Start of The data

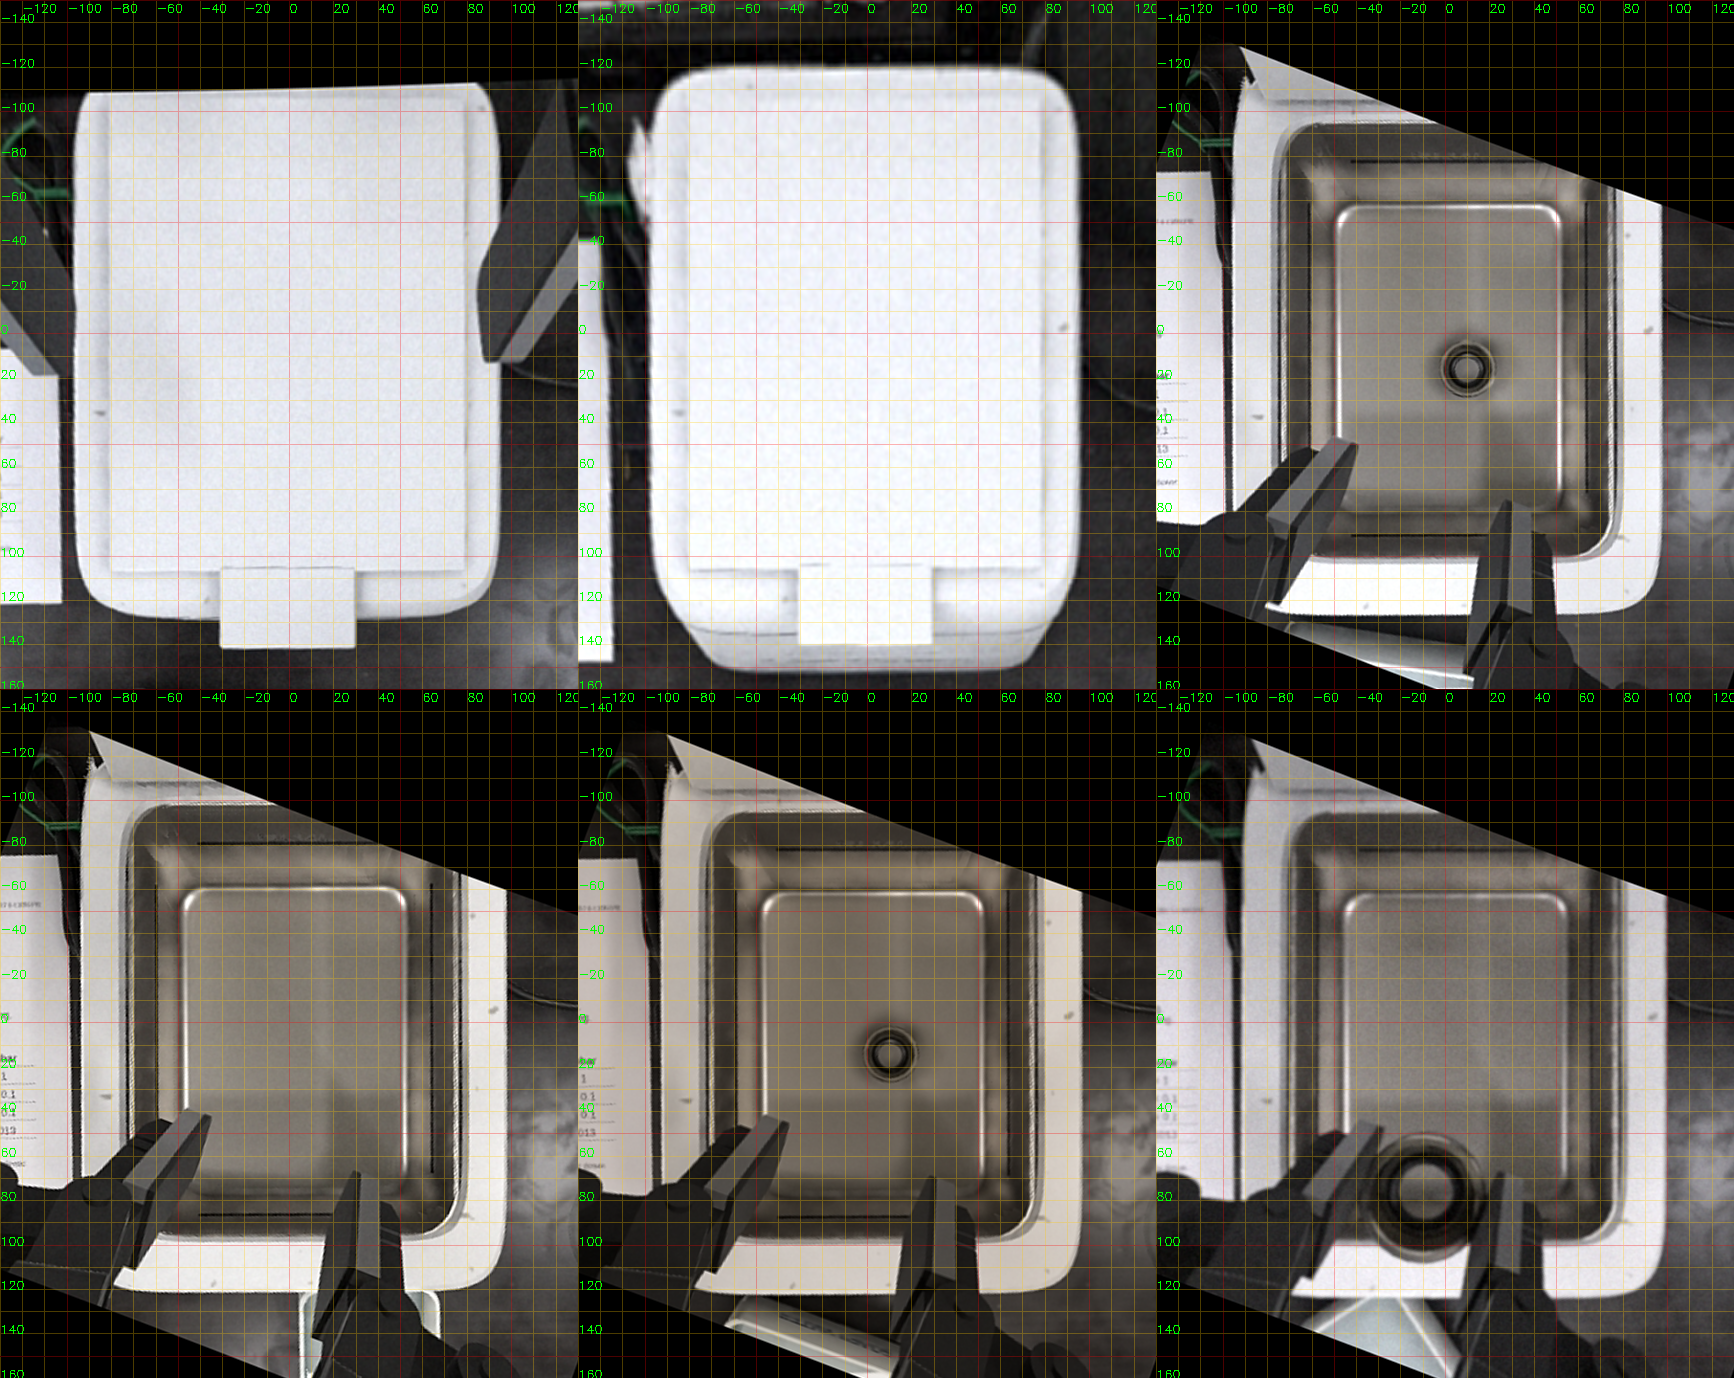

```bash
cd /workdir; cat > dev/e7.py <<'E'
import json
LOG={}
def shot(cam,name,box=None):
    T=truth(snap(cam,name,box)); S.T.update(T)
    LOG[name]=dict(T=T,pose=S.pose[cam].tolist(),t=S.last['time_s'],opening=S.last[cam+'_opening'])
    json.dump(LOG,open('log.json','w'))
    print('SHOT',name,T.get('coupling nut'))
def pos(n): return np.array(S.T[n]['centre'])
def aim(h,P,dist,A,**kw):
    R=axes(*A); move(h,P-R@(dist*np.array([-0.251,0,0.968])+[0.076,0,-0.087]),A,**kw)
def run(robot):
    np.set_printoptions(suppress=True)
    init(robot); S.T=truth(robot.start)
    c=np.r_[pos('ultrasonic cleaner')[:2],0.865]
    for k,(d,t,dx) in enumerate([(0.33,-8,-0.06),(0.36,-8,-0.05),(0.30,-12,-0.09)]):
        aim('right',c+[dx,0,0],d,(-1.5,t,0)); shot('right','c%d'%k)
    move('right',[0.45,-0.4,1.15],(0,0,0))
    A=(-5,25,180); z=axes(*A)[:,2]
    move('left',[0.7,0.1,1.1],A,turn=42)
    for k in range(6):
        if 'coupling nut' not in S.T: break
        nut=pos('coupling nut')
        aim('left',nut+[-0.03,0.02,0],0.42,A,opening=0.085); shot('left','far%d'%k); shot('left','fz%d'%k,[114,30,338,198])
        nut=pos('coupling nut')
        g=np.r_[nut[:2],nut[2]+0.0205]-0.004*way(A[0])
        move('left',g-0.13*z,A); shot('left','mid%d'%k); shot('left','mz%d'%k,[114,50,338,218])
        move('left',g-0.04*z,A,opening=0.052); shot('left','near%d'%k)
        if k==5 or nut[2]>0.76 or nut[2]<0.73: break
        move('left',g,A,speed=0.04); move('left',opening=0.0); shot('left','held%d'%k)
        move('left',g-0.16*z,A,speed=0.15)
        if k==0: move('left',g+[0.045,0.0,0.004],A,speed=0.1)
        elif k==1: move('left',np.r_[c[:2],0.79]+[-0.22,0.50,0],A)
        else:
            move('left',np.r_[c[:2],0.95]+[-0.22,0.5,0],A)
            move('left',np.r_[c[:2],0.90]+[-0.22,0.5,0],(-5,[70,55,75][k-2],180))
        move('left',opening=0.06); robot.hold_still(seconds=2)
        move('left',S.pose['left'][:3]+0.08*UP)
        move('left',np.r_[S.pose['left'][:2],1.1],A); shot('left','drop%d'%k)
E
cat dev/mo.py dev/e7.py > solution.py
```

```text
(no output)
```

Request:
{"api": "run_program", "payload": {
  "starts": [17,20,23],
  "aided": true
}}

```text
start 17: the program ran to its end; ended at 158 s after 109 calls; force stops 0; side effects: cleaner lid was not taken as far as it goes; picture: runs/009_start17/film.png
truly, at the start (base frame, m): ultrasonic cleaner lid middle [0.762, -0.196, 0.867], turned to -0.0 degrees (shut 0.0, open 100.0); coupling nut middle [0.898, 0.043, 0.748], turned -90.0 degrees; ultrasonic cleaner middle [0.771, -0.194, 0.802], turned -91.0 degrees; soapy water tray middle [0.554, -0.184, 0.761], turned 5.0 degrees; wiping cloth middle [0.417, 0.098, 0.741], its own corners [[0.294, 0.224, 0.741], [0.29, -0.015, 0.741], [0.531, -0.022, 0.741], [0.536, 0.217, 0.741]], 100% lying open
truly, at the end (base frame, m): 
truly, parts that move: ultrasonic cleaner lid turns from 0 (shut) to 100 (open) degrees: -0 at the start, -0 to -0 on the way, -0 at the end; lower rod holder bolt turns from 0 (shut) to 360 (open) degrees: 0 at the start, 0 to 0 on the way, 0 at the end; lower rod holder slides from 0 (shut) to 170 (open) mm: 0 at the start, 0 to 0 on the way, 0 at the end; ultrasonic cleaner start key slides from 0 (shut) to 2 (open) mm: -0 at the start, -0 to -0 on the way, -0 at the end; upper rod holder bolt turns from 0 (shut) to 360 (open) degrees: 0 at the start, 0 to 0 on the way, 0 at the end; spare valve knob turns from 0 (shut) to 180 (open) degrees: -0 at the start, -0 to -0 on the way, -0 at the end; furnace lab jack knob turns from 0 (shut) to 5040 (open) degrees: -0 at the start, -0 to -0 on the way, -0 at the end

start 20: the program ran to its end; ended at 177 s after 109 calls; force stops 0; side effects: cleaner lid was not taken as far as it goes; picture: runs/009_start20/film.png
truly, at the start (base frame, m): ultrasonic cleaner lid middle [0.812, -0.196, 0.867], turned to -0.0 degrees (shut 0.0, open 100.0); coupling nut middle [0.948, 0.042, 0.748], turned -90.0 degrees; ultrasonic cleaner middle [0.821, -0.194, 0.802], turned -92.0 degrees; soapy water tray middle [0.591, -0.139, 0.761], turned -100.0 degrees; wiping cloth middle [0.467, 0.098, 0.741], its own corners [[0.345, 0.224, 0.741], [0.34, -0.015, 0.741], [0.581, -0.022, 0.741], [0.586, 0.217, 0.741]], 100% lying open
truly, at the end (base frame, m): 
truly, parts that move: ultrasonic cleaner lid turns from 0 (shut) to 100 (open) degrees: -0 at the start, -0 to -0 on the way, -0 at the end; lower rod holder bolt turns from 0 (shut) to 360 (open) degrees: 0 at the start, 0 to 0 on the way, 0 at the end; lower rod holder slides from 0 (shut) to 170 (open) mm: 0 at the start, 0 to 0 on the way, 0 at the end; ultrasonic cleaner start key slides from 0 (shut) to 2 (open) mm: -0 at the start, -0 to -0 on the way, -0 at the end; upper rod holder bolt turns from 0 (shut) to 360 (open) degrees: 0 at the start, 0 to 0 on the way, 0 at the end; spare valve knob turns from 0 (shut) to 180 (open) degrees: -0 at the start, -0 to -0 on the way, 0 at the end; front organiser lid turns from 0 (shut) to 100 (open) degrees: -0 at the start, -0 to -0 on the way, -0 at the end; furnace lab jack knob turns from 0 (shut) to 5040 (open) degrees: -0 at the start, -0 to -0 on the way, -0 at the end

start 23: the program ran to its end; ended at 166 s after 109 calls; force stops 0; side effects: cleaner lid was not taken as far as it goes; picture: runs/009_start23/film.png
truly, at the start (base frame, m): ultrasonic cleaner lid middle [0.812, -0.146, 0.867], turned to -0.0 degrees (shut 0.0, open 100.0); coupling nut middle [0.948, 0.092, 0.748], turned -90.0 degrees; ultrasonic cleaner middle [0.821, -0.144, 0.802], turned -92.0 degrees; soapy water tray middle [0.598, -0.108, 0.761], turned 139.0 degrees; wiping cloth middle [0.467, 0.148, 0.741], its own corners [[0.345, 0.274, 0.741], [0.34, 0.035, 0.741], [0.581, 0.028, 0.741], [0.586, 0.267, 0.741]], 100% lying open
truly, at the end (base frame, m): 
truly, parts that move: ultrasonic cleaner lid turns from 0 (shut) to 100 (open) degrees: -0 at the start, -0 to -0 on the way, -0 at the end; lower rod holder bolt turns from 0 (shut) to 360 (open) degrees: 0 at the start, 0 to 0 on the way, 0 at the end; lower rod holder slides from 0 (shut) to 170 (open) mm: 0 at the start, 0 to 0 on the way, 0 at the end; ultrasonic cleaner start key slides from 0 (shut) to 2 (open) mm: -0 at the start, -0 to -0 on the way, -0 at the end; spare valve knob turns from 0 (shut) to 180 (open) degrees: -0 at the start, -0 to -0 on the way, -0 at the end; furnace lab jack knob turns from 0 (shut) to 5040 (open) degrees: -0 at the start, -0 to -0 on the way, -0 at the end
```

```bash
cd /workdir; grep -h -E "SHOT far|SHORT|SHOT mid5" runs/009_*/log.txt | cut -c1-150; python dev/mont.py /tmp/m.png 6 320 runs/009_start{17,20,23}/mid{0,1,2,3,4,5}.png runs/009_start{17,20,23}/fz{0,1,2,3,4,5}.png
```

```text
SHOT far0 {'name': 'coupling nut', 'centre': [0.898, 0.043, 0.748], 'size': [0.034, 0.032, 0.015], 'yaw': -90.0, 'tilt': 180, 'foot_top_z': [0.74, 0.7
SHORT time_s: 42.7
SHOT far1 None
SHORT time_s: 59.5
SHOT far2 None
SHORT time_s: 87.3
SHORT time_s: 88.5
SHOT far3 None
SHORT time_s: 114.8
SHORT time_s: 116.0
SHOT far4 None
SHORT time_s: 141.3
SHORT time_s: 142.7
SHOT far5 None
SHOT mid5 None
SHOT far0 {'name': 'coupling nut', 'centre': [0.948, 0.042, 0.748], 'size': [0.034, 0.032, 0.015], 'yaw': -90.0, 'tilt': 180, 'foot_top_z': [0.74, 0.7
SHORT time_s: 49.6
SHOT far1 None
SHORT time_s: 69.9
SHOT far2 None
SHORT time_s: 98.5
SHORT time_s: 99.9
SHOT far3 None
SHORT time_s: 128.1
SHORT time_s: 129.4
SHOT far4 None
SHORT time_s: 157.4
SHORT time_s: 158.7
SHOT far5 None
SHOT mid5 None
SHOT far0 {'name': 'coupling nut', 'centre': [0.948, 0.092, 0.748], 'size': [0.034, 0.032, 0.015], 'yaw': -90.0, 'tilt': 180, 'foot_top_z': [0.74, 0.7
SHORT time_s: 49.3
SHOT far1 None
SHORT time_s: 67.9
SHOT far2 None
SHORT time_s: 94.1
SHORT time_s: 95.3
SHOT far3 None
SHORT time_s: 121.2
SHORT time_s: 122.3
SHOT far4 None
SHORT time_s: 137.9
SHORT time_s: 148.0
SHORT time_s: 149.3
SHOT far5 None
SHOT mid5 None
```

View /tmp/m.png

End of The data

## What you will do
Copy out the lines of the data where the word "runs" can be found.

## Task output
start 17: the program ran to its end; ended at 158 s after 109 calls; force stops 0; side effects: cleaner lid was not taken as far as it goes; picture: runs/009_start17/film.png
start 20: the program ran to its end; ended at 177 s after 109 calls; force stops 0; side effects: cleaner lid was not taken as far as it goes; picture: runs/009_start20/film.png
start 23: the program ran to its end; ended at 166 s after 109 calls; force stops 0; side effects: cleaner lid was not taken as far as it goes; picture: runs/009_start23/film.png
cd /workdir; grep -h -E "SHOT far|SHORT|SHOT mid5" runs/009_*/log.txt | cut -c1-150; python dev/mont.py /tmp/m.png 6 320 runs/009_start{17,20,23}/mid{0,1,2,3,4,5}.png runs/009_start{17,20,23}/fz{0,1,2,3,4,5}.png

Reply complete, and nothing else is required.